Me gusta pensar que soy hija predilecta del universo.
Por eso me esguincé un tobillo y comencé la cuarentena un mes antes de que comenzara la pandemia.
Mi encierro comenzó después del ocho de marzo, el día de la marcha. Ese día, salí a marchar y también cubrimos periódicamente, la experiencia de la marcha.
Miles de mujeres juntas, gritando al unísono, me olvidaron que la vida te cobra la factura de la edad con más intereses según la década en la que estás.
Corrí tratando de alcanzar al contingente y un hoyo de esos que se atraviesan (metafórica y materialmente) detuvo mi camino. Caí El resultado: un esguince de tercer grado, un pantalón de mezclilla roto y una rodilla abierta y sangrante como figurilla de semana santa.
El tobillo lastimado me obligó a parar mucho antes. El ocho de marzo tuve que parar.
Me presento a la oficina hasta la última semana del mes. Y justo esa semana, se anunció la inminente contingencia sanitaria. Así que resignadamente tuve que reemplazar mi presencia en la oficina y operar para beneficio mío y de todos los que manejan conmigo.
Desde aquél día me pregunto, ¿Qué significa parar? ¿Cómo nos obligamos a parar, no la maquinaria, sino el sentido de esa marcha?
Por eso digo que soy hija predilecta del universo. Paré hace ya un mes y medio y aún conservo trabajo y tobillo. El pantalón de mezclilla lo usaré a pesar del gran agujero que quedó, como un recordatorio de aquel memorable día de múltiples y mi rodilla, ya de por sí, machada por las cicatrices adolescentes, sigue funcionando sin problema alguno.
Soy hija predilecta del universo porque mi terca visión me había mantenido en la calle a pesar de la pandemia. El tobillo lastimado, me protegió. Pero también protegió a mis colaboradores, familiares y amigos cercanos.
Parar ha significado re plantear. Re dirigir. Re pensar. Re construir. Re administrar. Re mirar. Re sentir. Re parar … Re-pararme.

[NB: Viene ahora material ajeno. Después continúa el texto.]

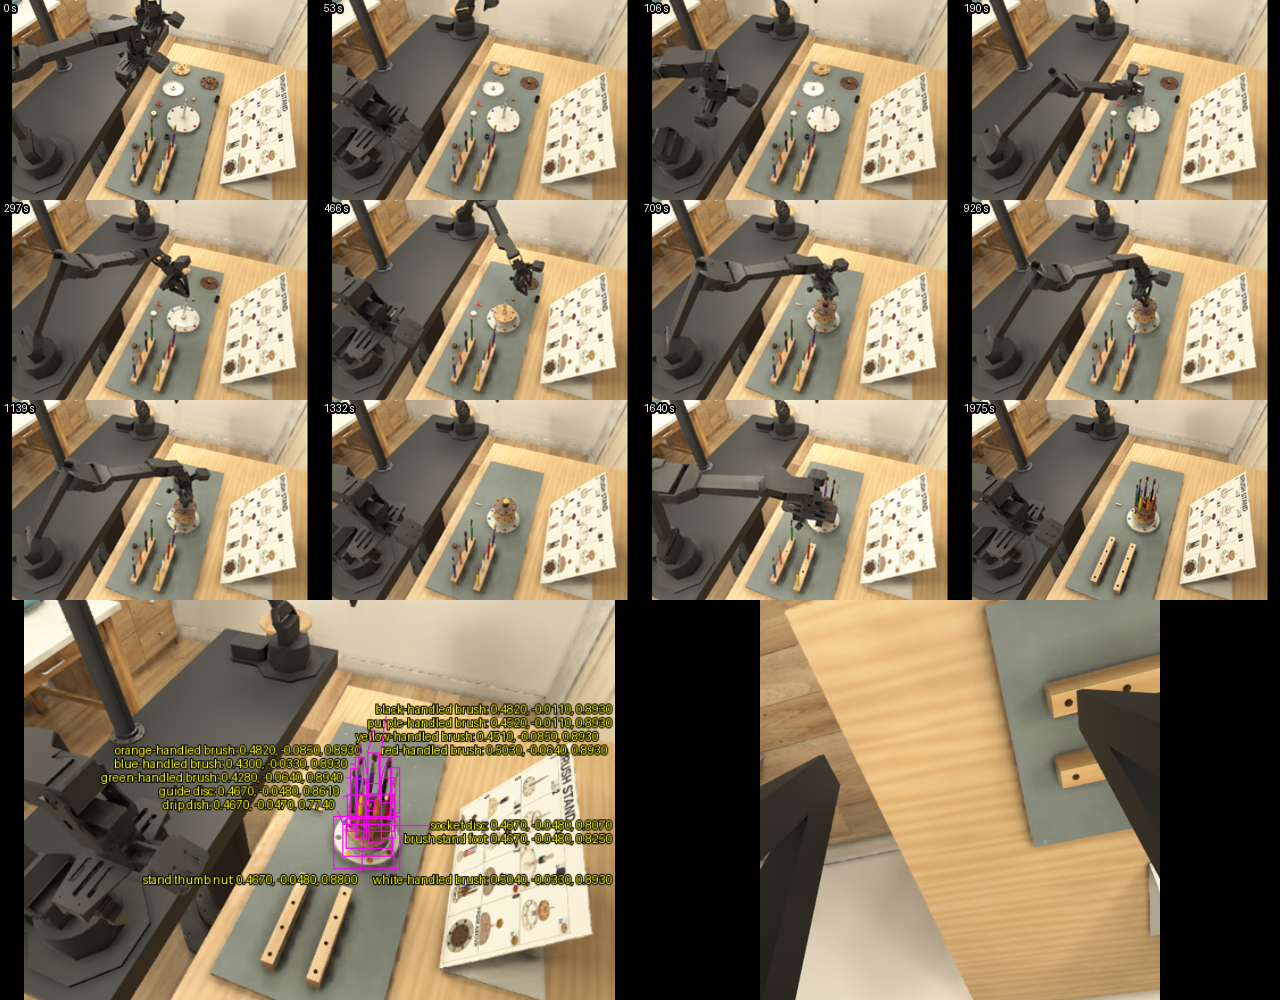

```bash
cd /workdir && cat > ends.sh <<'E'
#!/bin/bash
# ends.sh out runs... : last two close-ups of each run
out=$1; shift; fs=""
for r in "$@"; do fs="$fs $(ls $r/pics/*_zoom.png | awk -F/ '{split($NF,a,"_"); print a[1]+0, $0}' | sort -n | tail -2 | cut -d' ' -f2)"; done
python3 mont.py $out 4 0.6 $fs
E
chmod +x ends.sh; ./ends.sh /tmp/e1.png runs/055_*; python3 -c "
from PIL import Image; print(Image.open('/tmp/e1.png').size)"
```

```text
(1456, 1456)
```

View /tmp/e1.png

¿Cómo se reparan algunas cosas? Con el tiempo. Lo dice la frase: El tiempo lo cura todo. Por eso siempre vamos rotos, descuartizados, desarticulados. Sin re-paración alguna.
Porque el tiempo no está en nuestra lista de re-medios.
Todos los días de trabajo en un pequeño escritorio que da una ventana. Afuera, lo que veo son casas, algunos pájaros que libres de miedo, pueden volar. Miro a veces los colores de la tarde cuando apenas la noche se anuncia.
Escucho el paso cada vez menos frecuente de los autos. Los vecinos están encerrados también. Un par de adultos mayores salen una vez a la semana por su mandado y me pregunto, ¿no se enfrentan a alguien más que les ayude con eso? ¿No tiene miedo del contagio? Y yo mismo me contesto: No, no tienen a nadie más y si tienen miedo, supongo que les da igual.
Regreso a mi trabajo (que es lo que sistemáticamente hago diario, sin interrupción a pesar de la pandemia) y reviso datos, cabezas, cifras. Preparo el teasser, armo la escaleta de radio y televisión ya veces me detengo a pensar lo duro que resulte contar. Vuelva a pasar los datos todos los días. Actualizar todos los días las cifras de enfermos, de muertos y de altas.
Informar sobre las acciones, sobre los programas, sobre lo que se ha hecho y sobre lo que se ha tenido que dejar de hacer. Y de nueva cuenta regreso al planteamiento original sobre el «parar». Detenernos Y como periodista hace mucho que no me detenía a plantear la forma en cómo comunicamos, cómo decimos lo que decimos. Creo que hace mucho que no me preguntaba si lo que decimos, es relevante decirlo … no por esta idea de autocensura sino por la posibilidad de mirar la nota, como una historia de carne y hueso. Como la historia de alguien que existe …
La cifra nos nubla la visión. Nos confunde el propósito de informar. Cada enfermo, es una familia. Cada muerto, son miles de lágrimas. Las ausencias durante esta pandemia, no se miden por la cifra, sino por los dolores que se nos van acumulando. Y a la hora de comunicar, a veces esa realidad se nos diluye.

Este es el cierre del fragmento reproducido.